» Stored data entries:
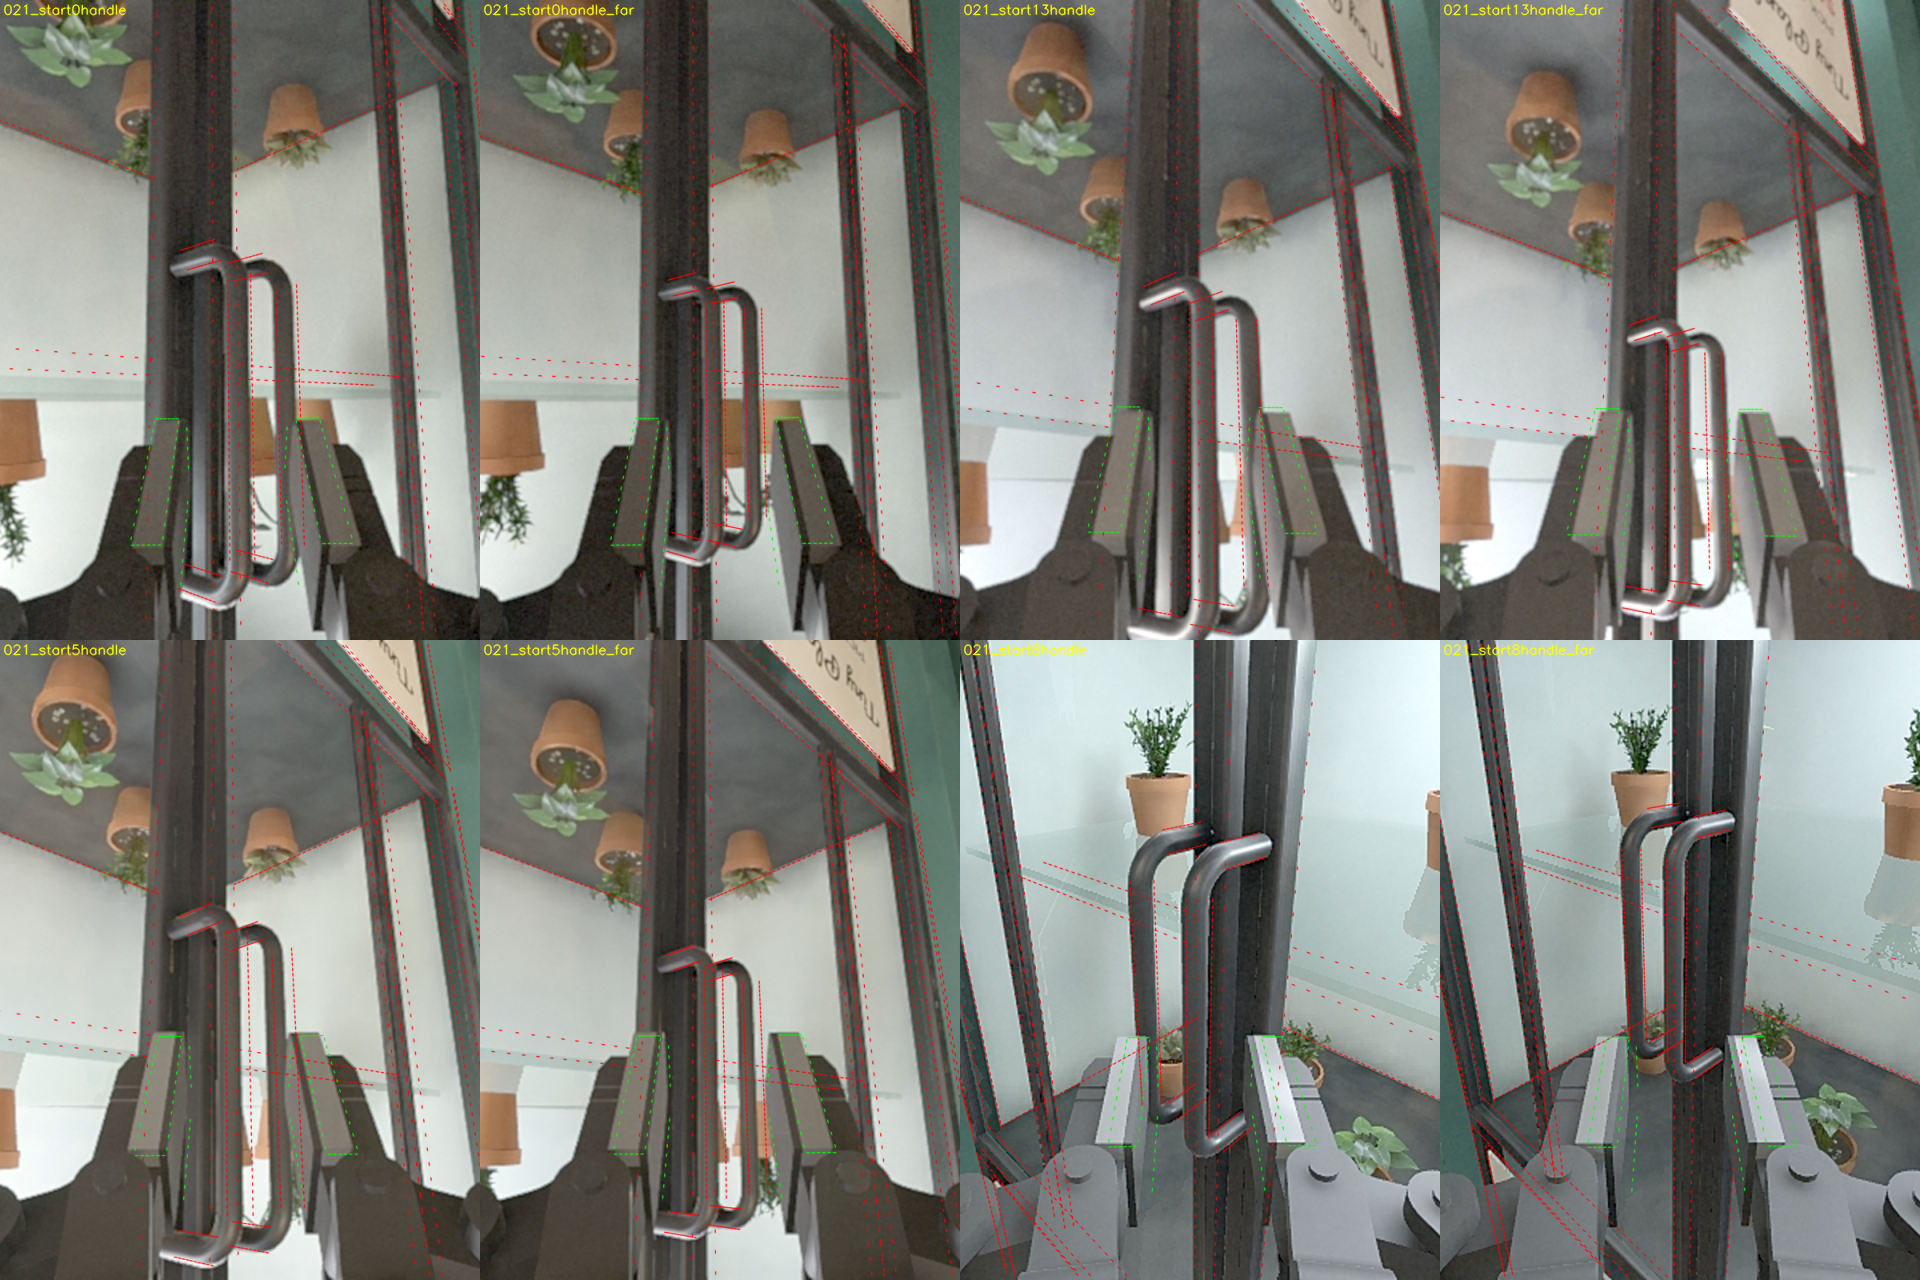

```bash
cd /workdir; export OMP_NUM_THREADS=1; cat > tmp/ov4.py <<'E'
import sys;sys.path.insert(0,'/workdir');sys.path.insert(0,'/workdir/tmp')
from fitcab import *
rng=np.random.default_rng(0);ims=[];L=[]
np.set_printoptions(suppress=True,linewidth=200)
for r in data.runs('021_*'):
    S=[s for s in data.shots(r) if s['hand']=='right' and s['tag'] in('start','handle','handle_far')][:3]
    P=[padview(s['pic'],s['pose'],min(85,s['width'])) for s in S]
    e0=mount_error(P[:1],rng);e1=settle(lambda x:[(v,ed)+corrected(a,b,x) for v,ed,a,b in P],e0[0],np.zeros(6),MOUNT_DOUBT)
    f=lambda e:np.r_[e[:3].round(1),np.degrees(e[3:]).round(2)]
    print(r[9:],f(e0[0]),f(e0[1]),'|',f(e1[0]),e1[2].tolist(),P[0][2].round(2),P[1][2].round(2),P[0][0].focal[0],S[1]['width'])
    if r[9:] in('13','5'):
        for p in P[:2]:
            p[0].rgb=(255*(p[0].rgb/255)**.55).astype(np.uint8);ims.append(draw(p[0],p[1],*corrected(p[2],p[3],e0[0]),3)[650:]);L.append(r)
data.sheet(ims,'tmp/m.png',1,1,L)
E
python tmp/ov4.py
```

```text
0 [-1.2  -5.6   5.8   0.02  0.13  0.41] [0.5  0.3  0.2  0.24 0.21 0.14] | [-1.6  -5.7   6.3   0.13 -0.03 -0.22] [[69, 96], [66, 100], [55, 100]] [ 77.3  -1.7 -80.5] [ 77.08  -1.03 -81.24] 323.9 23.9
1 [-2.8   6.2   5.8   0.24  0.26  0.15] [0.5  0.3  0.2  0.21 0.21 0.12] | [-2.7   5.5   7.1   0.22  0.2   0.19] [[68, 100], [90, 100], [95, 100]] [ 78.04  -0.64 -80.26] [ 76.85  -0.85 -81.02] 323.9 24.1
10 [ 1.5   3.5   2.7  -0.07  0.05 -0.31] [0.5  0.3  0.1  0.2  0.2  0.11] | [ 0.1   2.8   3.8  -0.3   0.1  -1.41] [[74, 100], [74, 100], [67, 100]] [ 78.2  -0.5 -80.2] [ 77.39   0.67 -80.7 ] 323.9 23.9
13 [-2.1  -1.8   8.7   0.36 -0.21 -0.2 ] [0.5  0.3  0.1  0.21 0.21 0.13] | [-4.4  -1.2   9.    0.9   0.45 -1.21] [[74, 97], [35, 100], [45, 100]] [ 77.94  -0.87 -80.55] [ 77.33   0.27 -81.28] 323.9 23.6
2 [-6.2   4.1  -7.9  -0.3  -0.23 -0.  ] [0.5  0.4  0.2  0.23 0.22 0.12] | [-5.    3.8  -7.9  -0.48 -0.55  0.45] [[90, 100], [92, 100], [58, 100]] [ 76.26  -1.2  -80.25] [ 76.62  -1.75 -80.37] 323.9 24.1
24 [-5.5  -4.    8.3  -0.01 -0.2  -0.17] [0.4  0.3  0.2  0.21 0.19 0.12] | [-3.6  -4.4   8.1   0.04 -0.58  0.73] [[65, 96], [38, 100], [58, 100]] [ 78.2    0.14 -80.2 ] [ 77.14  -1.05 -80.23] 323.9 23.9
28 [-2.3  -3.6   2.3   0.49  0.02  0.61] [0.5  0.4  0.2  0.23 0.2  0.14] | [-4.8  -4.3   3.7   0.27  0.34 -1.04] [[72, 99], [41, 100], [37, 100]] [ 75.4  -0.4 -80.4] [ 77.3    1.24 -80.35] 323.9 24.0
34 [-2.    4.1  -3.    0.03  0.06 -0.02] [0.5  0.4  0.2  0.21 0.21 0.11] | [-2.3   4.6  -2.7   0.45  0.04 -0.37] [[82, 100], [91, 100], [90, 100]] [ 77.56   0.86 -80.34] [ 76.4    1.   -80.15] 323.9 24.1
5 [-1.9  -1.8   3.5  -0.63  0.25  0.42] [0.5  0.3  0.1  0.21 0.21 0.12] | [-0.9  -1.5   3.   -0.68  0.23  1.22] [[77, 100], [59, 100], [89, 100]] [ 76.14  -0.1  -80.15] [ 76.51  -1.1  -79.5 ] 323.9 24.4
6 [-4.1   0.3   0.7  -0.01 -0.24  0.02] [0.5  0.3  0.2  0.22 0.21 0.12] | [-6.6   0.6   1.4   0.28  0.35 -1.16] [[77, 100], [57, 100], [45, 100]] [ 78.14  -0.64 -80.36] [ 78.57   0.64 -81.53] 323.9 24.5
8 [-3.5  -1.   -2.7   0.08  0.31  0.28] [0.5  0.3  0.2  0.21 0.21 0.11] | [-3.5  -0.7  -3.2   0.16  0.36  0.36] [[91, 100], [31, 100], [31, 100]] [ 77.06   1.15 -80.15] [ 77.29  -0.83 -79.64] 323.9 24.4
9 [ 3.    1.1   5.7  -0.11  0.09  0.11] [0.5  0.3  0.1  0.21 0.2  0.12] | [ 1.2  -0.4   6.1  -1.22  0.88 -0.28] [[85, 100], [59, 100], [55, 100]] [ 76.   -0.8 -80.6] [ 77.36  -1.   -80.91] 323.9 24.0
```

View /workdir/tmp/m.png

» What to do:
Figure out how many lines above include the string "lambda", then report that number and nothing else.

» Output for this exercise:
2